From that angle it works perfectly well, at least for the Vive. We never found the Vive to be particularly uncomfortable to start with, but once contrasted with the experience of using it with the VR Cover, we want to leave it on there. You get some cushy-feeling padding against your face, it stays on pretty well and it doesn't appear to soak up sweat the way the standard foam padding does (and if it does, you can just throw it in the washing machine like it's a pair of smelly gym socks).

With the Oculus Rift cover, on the other hand, we found any minor comfort advantages to be negated by the fact that it doesn't fit the headset as well as the Vive version, and also manages to fog up the Rift's lenses like Willie Nelson's tour bus. Lens fog was a minor issue with the Rift from the start, but VR Cover's extra padding cuts down on what ventilation was already there, making it nearly impossible to use with a crystal-clear field of view.

We had no lens fog issues with the Vive version.

While the Vive version of VR Cover has little velcro straps that fold down under the Vive's standard foam padding (this keeps it in place, if a little floppily), the Rift version has no such luxury: It's just hanging on by folding loosely around the Rift's default face pad. So if you slide the headset around much while pressed against your face, you're going to have to make some adjustments to keep the cover from bunching up or otherwise getting out of whack.

One potential concern going in was that the VR Cover might affect your field of view while inside virtual worlds.
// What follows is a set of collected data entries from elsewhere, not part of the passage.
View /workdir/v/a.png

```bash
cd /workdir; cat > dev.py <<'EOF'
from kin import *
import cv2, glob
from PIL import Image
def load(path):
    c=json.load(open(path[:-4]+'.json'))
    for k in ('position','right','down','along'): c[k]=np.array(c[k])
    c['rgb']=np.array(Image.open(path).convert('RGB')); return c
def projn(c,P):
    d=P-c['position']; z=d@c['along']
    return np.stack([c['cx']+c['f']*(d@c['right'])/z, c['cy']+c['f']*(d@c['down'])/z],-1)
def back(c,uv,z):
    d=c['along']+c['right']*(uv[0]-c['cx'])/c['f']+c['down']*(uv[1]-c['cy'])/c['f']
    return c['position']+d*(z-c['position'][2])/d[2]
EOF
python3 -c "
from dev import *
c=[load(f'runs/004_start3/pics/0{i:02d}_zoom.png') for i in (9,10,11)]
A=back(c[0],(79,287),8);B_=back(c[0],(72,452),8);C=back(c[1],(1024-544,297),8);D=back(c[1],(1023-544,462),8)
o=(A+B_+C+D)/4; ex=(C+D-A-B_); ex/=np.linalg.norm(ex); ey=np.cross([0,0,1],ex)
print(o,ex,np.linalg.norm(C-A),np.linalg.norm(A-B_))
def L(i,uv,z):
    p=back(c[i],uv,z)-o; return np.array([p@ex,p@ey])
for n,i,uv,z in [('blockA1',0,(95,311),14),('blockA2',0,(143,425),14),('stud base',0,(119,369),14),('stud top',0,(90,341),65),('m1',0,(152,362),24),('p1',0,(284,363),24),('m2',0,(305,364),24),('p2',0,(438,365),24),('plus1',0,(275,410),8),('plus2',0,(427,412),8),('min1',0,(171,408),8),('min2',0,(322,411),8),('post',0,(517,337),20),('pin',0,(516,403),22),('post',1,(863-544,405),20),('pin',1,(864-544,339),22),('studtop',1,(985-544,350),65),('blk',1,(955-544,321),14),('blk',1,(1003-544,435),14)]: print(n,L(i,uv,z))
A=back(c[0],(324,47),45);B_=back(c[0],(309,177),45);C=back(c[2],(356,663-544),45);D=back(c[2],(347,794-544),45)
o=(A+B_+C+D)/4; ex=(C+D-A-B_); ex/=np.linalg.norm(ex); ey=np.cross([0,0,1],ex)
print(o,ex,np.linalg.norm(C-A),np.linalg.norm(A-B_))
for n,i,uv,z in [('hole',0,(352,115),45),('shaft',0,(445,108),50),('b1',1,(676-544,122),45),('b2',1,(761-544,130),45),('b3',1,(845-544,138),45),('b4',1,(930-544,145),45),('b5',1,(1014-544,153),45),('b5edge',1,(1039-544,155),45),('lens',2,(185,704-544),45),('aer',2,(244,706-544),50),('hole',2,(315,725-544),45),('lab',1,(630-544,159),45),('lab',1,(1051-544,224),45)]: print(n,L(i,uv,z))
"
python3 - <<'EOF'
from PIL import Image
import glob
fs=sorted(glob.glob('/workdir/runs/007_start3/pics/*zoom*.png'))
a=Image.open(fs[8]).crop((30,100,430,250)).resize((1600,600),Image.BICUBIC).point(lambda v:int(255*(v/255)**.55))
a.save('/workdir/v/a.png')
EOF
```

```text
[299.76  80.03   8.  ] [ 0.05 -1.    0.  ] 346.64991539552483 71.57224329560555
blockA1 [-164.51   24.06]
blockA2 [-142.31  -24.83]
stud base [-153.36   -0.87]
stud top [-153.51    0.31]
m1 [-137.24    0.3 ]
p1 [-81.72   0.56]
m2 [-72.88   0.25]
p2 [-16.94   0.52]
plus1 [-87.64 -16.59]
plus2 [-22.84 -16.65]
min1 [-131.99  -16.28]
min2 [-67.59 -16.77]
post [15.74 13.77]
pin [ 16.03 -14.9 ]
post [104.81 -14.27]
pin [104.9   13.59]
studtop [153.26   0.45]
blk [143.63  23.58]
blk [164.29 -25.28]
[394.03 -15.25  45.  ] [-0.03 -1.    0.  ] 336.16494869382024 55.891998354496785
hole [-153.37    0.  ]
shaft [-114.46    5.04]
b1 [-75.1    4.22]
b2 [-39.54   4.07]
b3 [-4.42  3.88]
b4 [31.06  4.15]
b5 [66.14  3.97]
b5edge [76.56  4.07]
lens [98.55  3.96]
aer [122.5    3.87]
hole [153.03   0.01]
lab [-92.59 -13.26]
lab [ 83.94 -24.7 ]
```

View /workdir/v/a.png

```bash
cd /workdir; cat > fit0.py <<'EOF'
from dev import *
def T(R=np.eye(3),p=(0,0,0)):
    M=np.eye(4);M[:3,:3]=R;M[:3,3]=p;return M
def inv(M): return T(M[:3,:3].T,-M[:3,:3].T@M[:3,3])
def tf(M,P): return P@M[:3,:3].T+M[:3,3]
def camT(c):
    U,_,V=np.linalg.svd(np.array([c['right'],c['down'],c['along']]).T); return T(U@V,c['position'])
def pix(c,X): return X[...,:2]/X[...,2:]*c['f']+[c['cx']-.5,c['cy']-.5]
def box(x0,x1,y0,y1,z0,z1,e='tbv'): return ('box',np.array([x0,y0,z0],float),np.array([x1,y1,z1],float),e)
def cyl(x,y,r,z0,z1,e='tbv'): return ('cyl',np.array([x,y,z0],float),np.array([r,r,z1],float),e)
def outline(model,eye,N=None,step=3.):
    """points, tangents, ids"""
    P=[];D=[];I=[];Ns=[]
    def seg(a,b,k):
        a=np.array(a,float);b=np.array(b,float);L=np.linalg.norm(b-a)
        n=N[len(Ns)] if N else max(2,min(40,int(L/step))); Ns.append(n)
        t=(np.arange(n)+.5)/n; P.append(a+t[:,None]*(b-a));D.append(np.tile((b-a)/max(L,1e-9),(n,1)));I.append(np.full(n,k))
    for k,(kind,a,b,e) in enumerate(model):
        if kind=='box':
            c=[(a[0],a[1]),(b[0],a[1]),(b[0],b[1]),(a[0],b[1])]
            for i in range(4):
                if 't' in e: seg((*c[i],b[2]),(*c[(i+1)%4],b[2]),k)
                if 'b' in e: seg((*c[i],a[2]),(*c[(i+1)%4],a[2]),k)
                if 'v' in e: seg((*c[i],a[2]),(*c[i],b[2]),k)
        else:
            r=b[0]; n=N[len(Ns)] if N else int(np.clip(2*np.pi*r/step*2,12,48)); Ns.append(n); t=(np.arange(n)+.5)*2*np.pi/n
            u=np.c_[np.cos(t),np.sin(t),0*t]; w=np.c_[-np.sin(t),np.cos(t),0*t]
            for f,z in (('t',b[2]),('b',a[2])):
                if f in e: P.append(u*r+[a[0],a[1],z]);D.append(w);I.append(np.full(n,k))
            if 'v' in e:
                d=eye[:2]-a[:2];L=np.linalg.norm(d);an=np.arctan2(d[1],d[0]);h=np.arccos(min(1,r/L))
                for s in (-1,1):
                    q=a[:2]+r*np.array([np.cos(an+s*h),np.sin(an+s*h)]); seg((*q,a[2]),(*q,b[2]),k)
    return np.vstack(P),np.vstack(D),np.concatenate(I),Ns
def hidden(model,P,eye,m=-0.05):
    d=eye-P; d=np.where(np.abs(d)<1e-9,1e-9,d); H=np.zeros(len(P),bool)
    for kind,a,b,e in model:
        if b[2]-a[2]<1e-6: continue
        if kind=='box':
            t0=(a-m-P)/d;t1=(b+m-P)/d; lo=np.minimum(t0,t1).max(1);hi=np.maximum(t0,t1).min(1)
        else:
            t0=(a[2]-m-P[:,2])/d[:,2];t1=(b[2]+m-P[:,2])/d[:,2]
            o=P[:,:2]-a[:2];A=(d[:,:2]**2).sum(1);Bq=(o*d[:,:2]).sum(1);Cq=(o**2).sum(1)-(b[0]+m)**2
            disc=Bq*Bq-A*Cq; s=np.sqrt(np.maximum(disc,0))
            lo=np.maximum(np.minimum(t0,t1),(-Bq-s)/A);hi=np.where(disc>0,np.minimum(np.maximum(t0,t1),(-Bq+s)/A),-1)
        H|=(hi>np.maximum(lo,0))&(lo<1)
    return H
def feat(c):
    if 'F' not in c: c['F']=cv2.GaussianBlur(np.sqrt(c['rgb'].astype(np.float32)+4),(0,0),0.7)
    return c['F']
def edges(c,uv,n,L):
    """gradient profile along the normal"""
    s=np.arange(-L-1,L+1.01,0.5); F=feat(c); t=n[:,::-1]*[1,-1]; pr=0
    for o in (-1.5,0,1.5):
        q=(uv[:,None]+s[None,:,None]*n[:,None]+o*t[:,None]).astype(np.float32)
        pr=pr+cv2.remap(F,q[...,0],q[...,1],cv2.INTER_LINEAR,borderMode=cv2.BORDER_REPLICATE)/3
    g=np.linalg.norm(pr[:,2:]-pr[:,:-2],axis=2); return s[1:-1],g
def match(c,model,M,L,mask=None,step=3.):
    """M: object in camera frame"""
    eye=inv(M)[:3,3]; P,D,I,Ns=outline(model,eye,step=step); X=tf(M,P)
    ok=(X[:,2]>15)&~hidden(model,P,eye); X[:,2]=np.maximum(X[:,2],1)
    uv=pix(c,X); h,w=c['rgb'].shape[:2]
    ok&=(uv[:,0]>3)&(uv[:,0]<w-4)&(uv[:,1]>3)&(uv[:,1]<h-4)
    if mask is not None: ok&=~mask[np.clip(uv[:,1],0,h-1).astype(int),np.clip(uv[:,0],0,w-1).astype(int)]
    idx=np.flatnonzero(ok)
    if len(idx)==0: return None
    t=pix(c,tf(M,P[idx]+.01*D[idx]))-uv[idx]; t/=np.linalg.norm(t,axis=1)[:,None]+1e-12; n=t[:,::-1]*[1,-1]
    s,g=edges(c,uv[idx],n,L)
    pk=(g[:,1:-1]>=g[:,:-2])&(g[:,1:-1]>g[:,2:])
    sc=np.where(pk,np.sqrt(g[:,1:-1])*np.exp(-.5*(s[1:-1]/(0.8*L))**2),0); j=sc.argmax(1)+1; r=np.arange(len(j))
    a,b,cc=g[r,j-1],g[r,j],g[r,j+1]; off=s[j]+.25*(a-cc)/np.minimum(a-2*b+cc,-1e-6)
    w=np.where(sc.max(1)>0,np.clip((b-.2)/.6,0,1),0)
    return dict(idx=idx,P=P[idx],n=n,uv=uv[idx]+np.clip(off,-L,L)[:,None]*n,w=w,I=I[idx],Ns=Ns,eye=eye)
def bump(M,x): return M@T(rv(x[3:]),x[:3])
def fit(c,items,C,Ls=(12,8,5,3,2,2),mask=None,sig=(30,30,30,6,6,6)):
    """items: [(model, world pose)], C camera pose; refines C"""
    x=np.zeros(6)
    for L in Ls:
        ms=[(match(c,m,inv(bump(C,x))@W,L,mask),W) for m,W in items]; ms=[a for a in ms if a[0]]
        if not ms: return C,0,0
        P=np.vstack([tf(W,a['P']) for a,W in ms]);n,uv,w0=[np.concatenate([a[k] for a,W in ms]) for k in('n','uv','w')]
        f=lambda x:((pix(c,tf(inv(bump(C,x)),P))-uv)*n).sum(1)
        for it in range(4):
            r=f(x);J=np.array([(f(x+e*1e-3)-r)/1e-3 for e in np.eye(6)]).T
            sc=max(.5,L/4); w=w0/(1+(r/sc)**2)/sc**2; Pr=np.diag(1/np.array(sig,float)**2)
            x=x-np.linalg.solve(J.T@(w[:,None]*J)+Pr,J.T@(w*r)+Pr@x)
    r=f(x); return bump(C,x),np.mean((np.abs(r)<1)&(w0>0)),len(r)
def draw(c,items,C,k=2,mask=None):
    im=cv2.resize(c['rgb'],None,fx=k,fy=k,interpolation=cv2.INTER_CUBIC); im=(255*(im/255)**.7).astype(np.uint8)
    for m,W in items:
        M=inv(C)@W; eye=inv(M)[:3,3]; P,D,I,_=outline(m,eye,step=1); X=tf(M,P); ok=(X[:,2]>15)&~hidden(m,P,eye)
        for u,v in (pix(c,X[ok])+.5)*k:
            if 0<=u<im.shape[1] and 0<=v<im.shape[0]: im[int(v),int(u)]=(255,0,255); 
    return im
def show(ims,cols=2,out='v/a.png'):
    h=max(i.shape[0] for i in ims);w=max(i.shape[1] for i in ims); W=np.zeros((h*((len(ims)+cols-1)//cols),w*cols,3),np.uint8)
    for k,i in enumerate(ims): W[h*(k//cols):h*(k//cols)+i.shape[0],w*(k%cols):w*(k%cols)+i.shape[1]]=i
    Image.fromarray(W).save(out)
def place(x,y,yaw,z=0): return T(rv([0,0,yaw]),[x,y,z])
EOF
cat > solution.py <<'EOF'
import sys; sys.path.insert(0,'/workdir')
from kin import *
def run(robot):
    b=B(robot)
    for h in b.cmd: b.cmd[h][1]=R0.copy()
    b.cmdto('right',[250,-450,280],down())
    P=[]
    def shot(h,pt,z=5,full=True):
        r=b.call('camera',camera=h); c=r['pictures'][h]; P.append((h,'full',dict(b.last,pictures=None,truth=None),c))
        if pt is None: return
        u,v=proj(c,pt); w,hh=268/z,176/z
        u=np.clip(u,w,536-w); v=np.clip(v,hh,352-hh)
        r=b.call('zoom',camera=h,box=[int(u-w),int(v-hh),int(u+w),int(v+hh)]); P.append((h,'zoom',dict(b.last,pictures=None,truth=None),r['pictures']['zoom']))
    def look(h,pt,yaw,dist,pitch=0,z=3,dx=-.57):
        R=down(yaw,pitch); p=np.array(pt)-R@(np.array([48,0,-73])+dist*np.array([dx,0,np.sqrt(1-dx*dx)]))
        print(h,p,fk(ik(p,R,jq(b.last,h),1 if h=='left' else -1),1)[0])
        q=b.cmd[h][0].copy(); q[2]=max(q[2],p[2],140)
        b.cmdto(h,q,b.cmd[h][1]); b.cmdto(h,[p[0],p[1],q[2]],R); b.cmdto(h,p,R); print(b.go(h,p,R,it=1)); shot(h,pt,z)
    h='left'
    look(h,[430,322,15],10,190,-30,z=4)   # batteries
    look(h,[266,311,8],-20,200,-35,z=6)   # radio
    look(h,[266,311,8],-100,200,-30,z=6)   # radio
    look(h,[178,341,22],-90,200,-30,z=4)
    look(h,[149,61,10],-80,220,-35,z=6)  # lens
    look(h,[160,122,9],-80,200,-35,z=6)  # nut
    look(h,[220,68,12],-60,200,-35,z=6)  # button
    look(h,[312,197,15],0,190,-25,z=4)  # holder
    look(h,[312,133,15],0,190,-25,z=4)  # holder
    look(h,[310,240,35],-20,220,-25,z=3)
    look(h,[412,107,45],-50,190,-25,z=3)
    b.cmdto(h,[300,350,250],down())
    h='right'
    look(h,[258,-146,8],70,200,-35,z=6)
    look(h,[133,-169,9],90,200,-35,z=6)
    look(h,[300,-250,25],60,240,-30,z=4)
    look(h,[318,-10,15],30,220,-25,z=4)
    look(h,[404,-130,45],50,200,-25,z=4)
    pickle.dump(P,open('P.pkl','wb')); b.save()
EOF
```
After all, it does add a tiny bit of distance between your eyes and lenses. In experience, though, we found there was nothing to worry about. The company says it only adds less than 1 mm to the lens distance, making the FOV difference negligible, and our hands-on time has lined up with that.

So does VR Cover have a place in the young world of virtual reality? Well, we do recommend staying far away from the Rift version of VR Cover: It isn't necessary to begin with, and it makes the experience worse. The Vive cover, on the other hand, enhances comfort and hygiene, with no drawbacks. That disgusting sweat-drenched foam pressing against your face feeling that you sometimes get after spending a while inside the Vive is gone, replaced with a sensation that isn't unlike a soft blanket resting around your eyes. It's worth the US$19 price tag.

We only looked at the standard cloth versions of VR Cover, but the company also sells a water-resistant pleather version for the Vive and Gear VR that's designed for exhibitions, where multiple people will use the same headset (we tried that model at E3 and it's extremely comfy), as well as a new memory foam model that completely replaces the Vive's standard padding (we'll be trying that one soon).